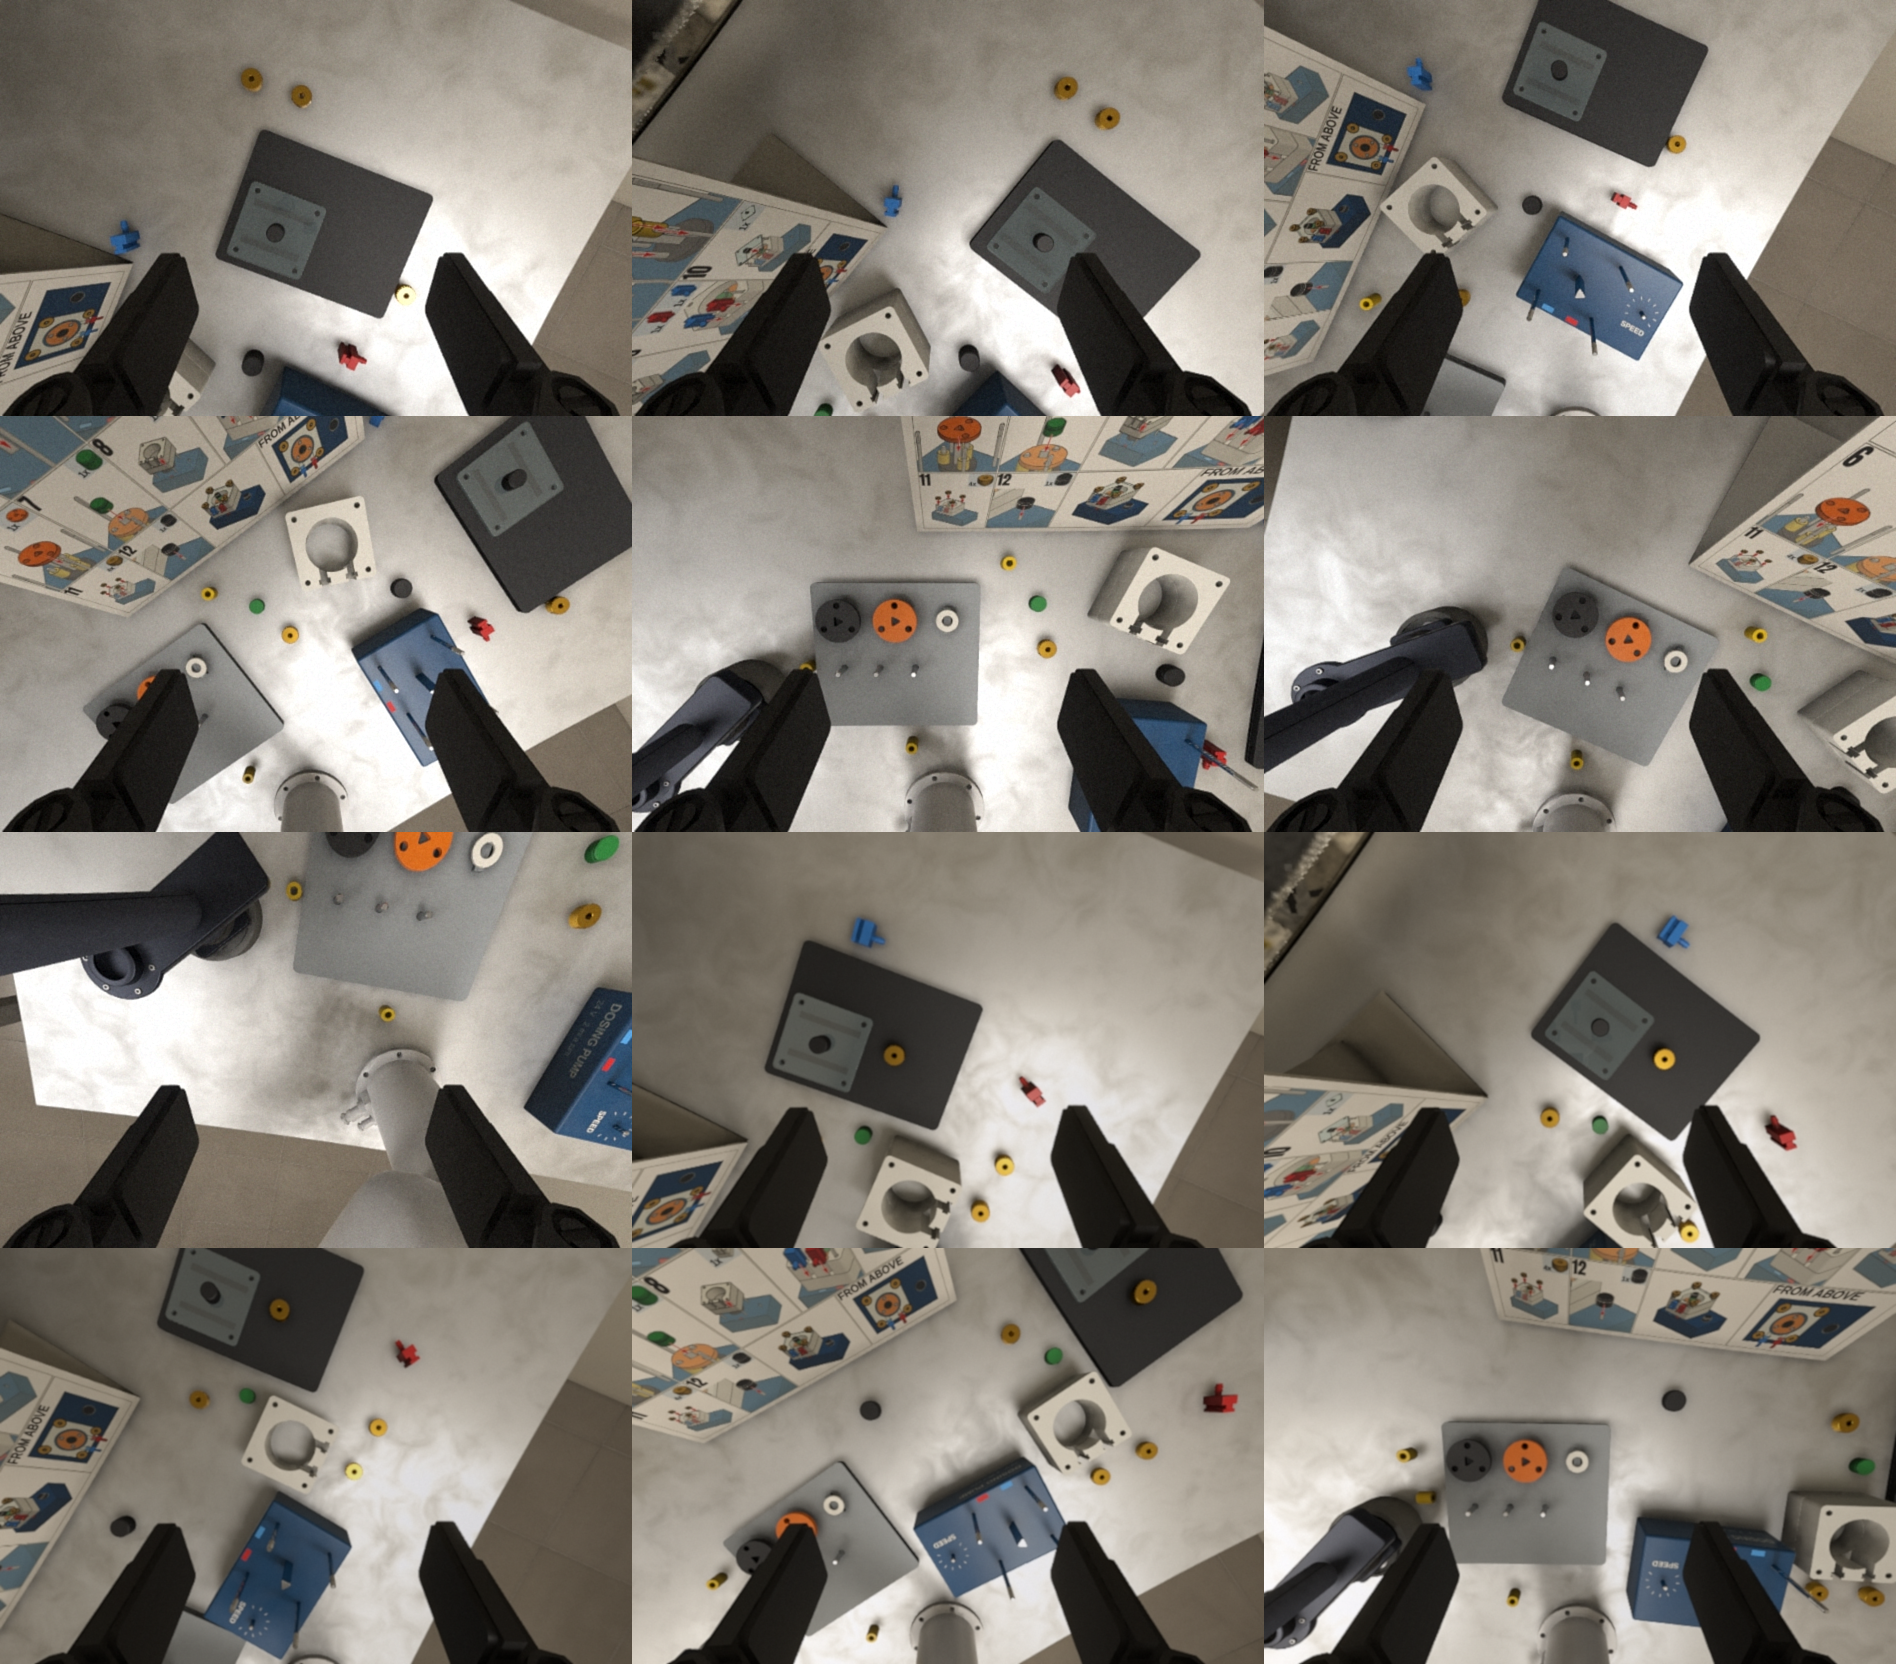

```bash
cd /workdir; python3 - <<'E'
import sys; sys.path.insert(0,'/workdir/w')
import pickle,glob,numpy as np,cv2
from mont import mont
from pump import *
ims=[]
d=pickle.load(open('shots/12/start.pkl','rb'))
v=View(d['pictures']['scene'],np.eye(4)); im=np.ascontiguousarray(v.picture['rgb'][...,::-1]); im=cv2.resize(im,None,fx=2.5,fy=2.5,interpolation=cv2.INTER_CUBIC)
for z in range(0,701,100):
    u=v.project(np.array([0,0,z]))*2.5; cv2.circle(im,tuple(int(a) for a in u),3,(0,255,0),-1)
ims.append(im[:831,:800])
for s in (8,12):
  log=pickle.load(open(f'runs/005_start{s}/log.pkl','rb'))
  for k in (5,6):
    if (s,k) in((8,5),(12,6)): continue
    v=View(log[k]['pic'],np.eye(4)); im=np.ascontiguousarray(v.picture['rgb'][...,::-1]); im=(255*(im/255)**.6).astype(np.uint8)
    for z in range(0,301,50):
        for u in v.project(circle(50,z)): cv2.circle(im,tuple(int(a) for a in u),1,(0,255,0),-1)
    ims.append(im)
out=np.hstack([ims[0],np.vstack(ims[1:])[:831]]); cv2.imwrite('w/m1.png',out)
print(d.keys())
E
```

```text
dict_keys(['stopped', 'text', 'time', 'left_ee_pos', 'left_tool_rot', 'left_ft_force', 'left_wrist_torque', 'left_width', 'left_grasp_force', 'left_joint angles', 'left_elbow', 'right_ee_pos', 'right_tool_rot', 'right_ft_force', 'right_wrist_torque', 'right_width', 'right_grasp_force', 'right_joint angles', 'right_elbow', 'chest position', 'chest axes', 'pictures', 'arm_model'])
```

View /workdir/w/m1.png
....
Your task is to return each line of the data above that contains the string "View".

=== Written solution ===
v=View(d['pictures']['scene'],np.eye(4)); im=np.ascontiguousarray(v.picture['rgb'][...,::-1]); im=cv2.resize(im,None,fx=2.5,fy=2.5,interpolation=cv2.INTER_CUBIC)
    v=View(log[k]['pic'],np.eye(4)); im=np.ascontiguousarray(v.picture['rgb'][...,::-1]); im=(255*(im/255)**.6).astype(np.uint8)
View /workdir/w/m1.png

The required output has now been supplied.